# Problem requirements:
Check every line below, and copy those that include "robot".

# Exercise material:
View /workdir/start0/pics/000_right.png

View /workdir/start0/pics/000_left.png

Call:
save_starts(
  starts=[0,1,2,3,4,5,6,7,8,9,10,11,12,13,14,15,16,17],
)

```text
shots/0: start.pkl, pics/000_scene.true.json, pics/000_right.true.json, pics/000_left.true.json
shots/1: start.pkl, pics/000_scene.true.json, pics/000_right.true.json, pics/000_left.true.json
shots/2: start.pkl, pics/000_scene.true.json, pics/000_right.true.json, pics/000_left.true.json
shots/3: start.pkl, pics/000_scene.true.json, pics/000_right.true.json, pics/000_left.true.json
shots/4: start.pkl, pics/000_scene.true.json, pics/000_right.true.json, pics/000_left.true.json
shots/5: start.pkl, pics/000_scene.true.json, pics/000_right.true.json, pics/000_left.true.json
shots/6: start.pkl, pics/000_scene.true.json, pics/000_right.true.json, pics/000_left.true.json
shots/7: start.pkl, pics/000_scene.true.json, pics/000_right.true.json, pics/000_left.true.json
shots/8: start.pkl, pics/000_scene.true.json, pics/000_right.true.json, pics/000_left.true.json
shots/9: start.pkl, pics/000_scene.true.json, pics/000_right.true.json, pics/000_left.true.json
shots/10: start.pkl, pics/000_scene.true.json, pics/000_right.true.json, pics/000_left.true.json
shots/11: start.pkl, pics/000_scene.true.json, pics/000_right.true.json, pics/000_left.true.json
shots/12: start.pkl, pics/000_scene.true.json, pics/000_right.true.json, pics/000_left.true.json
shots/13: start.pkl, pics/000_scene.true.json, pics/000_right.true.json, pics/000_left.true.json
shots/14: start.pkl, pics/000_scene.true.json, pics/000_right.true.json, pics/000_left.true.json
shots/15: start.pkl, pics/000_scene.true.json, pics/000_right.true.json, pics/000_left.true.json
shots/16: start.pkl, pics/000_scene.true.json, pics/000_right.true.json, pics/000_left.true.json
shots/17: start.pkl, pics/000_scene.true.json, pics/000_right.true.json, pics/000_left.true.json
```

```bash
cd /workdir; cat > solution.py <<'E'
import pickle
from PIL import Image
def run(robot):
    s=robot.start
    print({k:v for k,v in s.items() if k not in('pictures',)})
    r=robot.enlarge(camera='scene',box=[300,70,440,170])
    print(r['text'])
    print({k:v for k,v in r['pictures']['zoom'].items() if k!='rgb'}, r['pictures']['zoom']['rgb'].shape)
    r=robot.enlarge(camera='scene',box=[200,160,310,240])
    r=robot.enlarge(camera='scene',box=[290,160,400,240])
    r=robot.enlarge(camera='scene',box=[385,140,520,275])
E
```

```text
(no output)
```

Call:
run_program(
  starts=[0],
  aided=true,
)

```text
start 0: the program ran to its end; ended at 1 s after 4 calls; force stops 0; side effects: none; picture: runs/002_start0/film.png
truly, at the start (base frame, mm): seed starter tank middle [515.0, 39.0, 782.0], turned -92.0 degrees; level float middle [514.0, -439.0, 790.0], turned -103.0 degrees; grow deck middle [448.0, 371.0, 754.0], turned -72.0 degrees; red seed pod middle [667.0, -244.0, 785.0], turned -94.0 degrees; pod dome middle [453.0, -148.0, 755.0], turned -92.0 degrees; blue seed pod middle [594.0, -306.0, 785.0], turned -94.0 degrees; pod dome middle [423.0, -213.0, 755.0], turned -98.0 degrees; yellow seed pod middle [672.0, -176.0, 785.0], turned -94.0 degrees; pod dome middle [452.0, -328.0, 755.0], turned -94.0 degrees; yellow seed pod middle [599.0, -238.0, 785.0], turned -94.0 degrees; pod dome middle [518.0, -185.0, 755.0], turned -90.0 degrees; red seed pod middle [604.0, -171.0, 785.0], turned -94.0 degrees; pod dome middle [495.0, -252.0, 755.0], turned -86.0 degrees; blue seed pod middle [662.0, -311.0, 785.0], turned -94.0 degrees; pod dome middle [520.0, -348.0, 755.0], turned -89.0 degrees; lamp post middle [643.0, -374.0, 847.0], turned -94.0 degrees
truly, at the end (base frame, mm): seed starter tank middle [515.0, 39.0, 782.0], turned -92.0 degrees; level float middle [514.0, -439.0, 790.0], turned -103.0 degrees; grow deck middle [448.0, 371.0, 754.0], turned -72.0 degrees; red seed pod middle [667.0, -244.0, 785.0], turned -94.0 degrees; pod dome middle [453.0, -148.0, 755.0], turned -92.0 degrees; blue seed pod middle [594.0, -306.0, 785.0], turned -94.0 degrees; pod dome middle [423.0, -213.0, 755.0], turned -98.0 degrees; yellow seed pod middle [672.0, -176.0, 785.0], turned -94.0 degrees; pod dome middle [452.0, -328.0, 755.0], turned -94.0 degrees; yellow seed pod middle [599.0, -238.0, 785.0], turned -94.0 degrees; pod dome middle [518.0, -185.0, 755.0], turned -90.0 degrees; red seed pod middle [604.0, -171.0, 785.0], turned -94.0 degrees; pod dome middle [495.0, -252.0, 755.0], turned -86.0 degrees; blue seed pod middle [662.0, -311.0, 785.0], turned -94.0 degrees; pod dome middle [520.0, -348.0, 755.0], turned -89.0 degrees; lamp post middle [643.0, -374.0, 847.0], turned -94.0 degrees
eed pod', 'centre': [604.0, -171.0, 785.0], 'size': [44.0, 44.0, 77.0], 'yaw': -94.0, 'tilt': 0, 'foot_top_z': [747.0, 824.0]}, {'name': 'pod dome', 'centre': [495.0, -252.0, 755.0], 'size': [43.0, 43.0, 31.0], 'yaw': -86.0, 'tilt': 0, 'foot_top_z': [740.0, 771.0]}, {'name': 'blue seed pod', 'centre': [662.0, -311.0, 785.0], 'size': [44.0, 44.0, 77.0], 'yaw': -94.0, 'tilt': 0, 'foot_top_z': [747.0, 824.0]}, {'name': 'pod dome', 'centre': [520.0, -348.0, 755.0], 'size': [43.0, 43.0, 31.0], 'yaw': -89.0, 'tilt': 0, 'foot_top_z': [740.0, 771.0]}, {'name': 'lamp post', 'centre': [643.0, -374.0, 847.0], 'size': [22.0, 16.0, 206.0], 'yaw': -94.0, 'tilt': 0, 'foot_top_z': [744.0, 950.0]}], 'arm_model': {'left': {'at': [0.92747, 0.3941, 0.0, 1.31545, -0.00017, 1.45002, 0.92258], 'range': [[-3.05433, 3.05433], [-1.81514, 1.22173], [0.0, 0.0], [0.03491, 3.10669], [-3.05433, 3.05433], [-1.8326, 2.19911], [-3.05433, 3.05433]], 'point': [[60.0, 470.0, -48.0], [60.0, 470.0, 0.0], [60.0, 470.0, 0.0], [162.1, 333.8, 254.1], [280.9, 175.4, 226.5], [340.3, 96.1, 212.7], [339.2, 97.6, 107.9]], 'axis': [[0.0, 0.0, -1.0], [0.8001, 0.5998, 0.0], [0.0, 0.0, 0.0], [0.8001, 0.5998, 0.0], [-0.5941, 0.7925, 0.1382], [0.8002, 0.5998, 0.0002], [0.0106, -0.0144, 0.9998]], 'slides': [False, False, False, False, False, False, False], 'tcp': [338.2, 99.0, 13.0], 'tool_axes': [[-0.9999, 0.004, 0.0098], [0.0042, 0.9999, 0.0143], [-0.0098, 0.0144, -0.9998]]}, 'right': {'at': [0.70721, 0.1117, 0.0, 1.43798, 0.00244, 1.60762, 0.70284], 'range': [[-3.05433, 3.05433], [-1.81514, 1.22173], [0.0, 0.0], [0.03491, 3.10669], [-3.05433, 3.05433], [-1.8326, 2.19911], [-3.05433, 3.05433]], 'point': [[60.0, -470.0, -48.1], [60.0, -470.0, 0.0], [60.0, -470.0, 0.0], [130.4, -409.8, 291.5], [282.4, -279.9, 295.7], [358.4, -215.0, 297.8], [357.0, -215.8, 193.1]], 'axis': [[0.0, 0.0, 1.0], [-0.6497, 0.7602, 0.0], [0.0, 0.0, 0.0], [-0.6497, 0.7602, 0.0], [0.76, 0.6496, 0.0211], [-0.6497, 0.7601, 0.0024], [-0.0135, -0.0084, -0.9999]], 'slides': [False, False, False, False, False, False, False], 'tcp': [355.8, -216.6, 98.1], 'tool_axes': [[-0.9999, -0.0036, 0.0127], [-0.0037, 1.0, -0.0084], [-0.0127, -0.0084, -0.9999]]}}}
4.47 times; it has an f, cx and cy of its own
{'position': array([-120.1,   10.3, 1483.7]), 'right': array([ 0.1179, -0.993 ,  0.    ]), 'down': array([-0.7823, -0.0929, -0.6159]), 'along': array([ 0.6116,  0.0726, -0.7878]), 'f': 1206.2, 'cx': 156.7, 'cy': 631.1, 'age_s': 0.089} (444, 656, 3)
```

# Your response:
def run(robot):
    s=robot.start
    r=robot.enlarge(camera='scene',box=[300,70,440,170])
    r=robot.enlarge(camera='scene',box=[200,160,310,240])
    r=robot.enlarge(camera='scene',box=[290,160,400,240])
    r=robot.enlarge(camera='scene',box=[385,140,520,275])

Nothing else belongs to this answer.